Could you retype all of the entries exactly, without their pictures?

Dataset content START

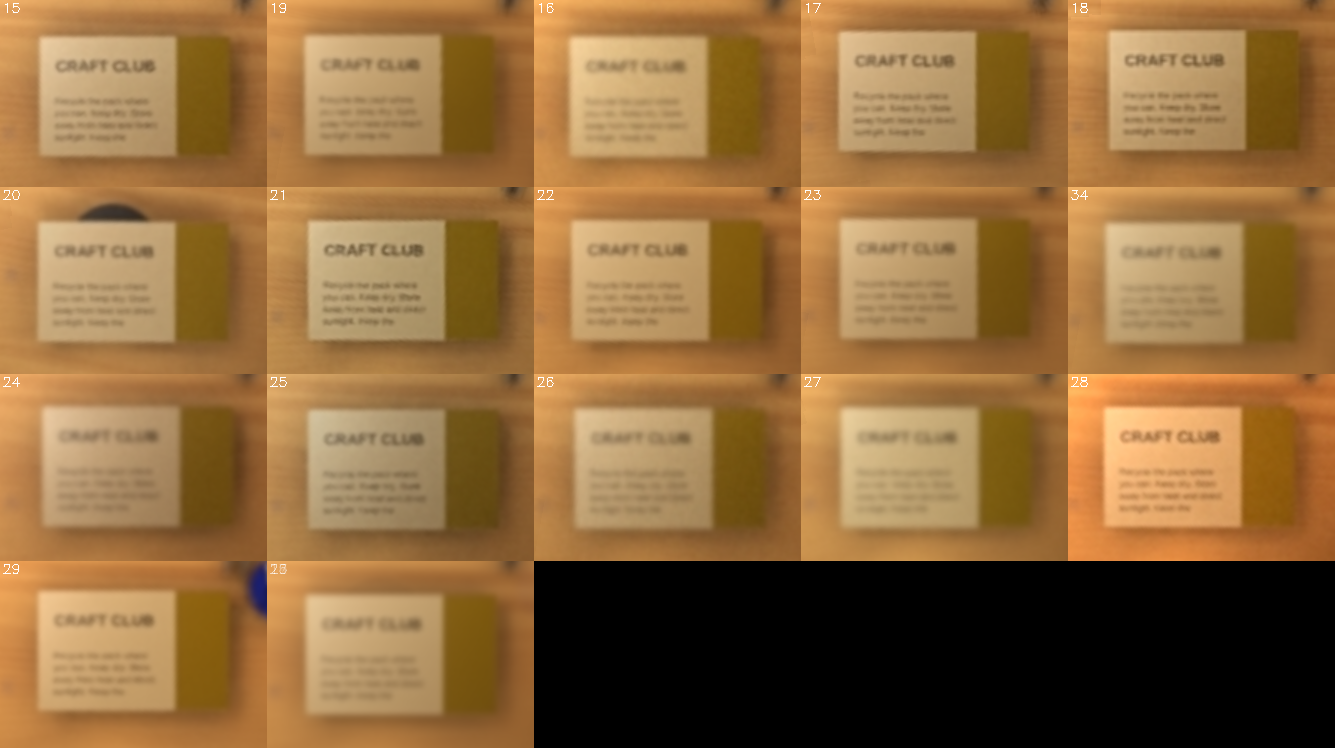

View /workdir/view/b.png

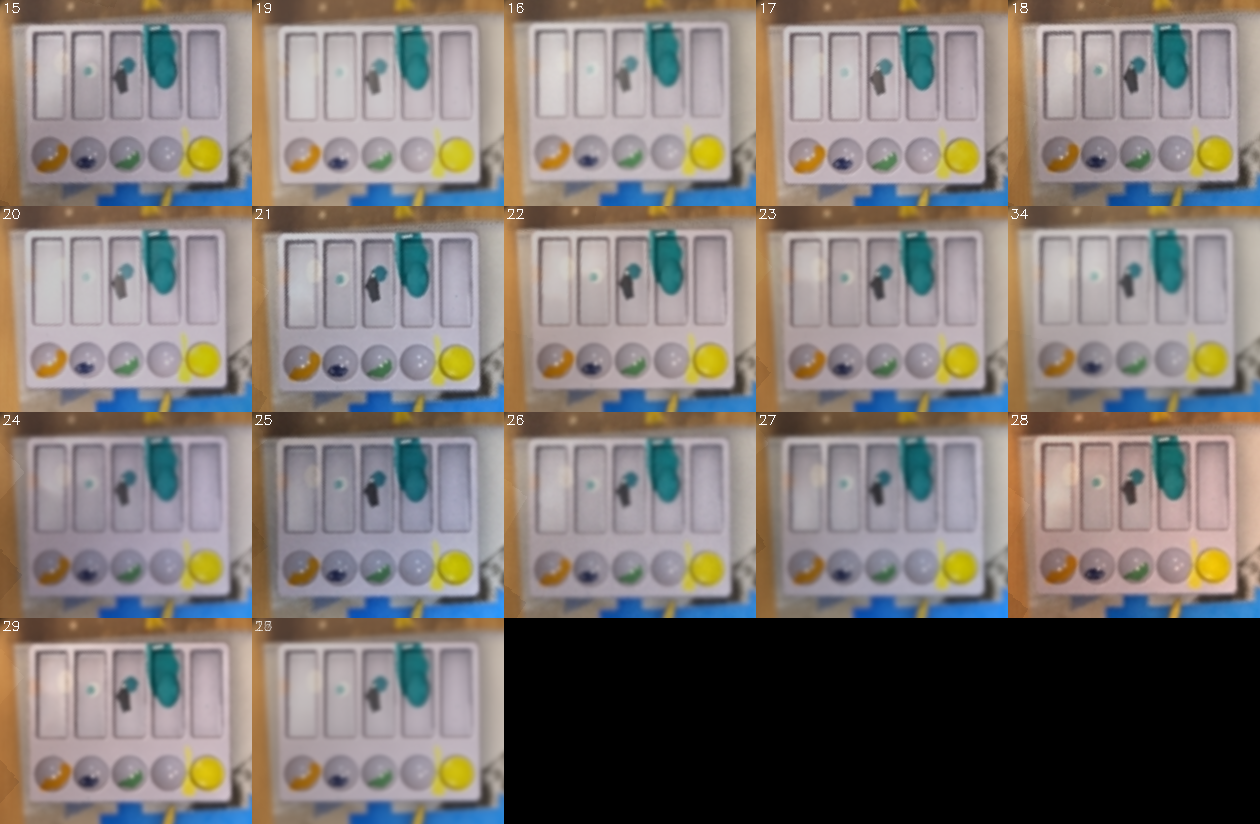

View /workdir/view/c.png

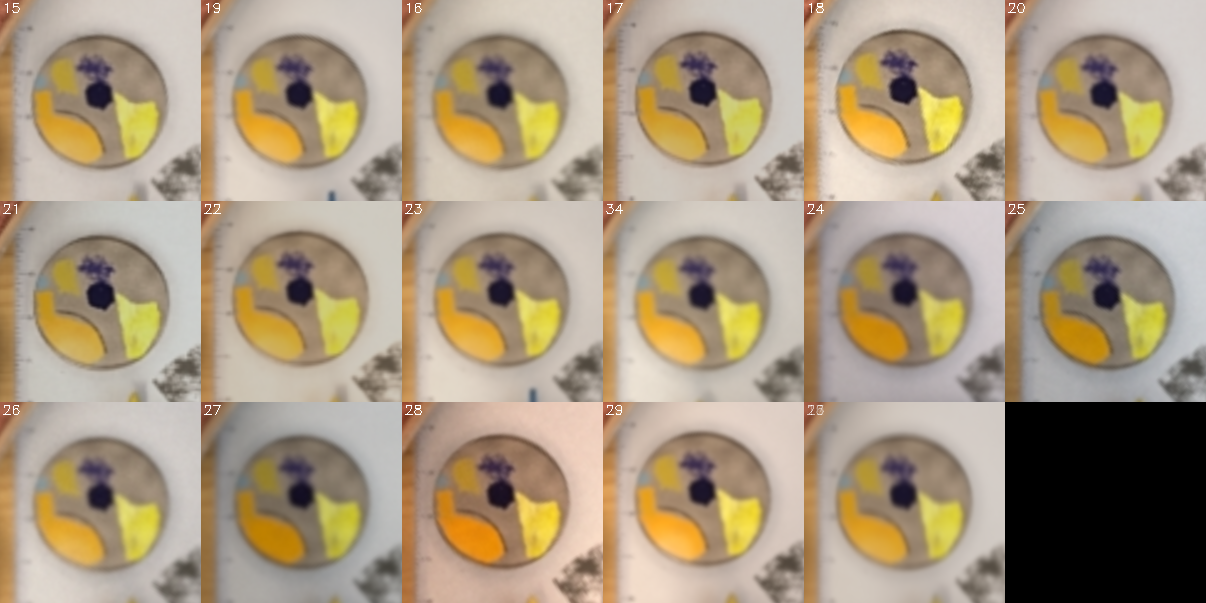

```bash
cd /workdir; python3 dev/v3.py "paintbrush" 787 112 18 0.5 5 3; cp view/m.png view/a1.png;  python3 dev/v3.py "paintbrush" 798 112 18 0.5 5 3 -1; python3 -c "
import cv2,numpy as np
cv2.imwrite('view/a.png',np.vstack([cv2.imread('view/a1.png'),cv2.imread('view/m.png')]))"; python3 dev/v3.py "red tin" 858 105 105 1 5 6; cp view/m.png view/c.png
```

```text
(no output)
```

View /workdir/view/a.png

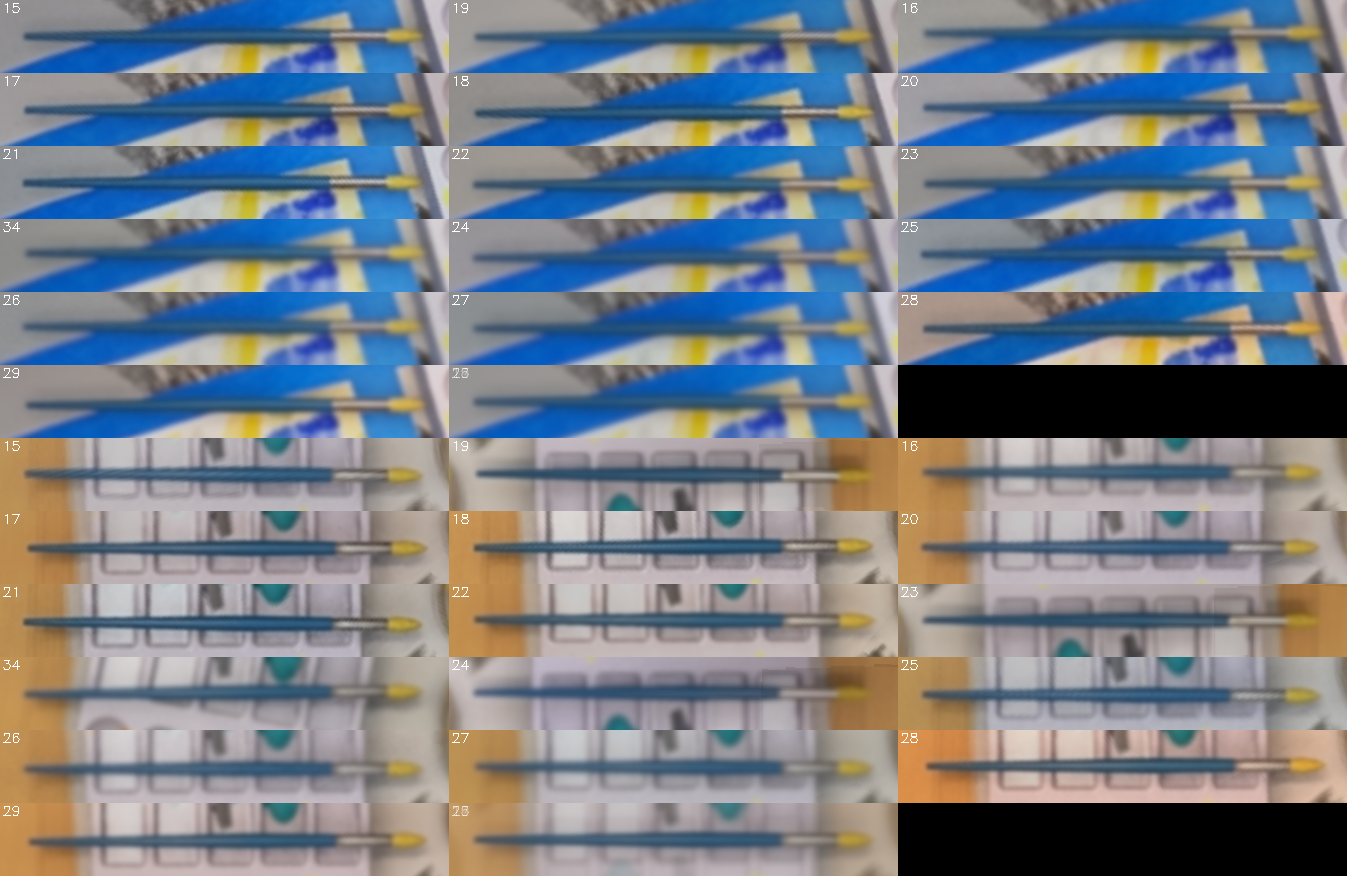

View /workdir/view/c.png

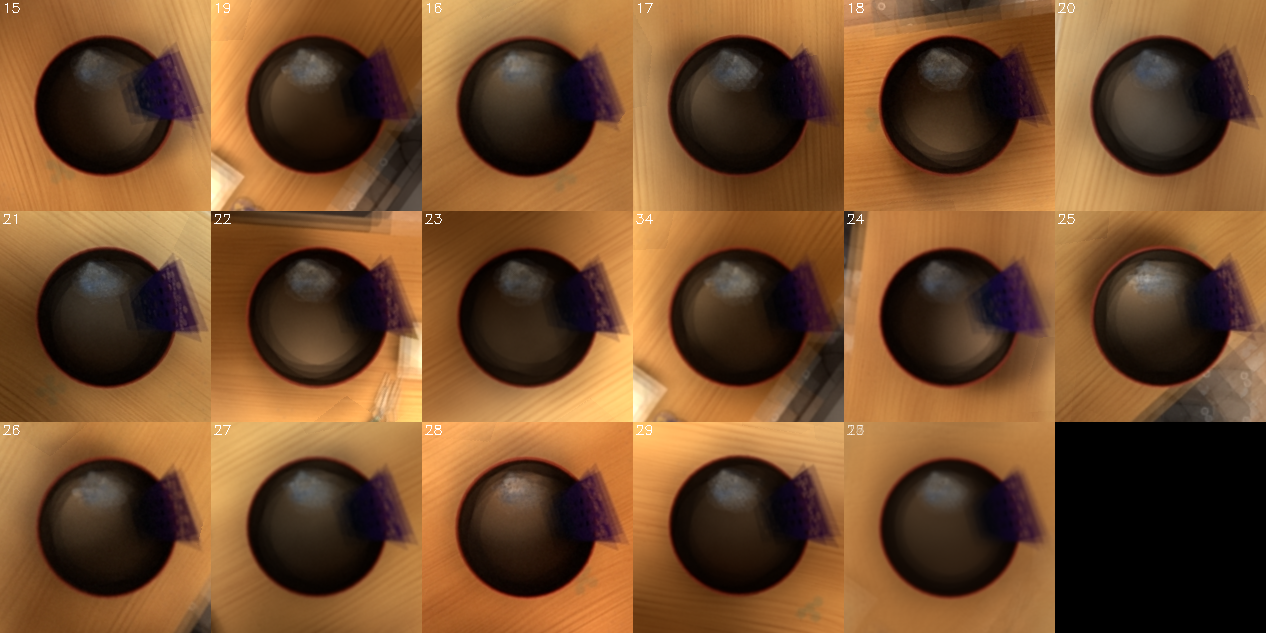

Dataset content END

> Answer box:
View /workdir/view/b.png


View /workdir/view/c.png


```bash
cd /workdir; python3 dev/v3.py "paintbrush" 787 112 18 0.5 5 3; cp view/m.png view/a1.png;  python3 dev/v3.py "paintbrush" 798 112 18 0.5 5 3 -1; python3 -c "
import cv2,numpy as np
cv2.imwrite('view/a.png',np.vstack([cv2.imread('view/a1.png'),cv2.imread('view/m.png')]))"; python3 dev/v3.py "red tin" 858 105 105 1 5 6; cp view/m.png view/c.png
```

```text
(no output)
```

View /workdir/view/a.png


View /workdir/view/c.png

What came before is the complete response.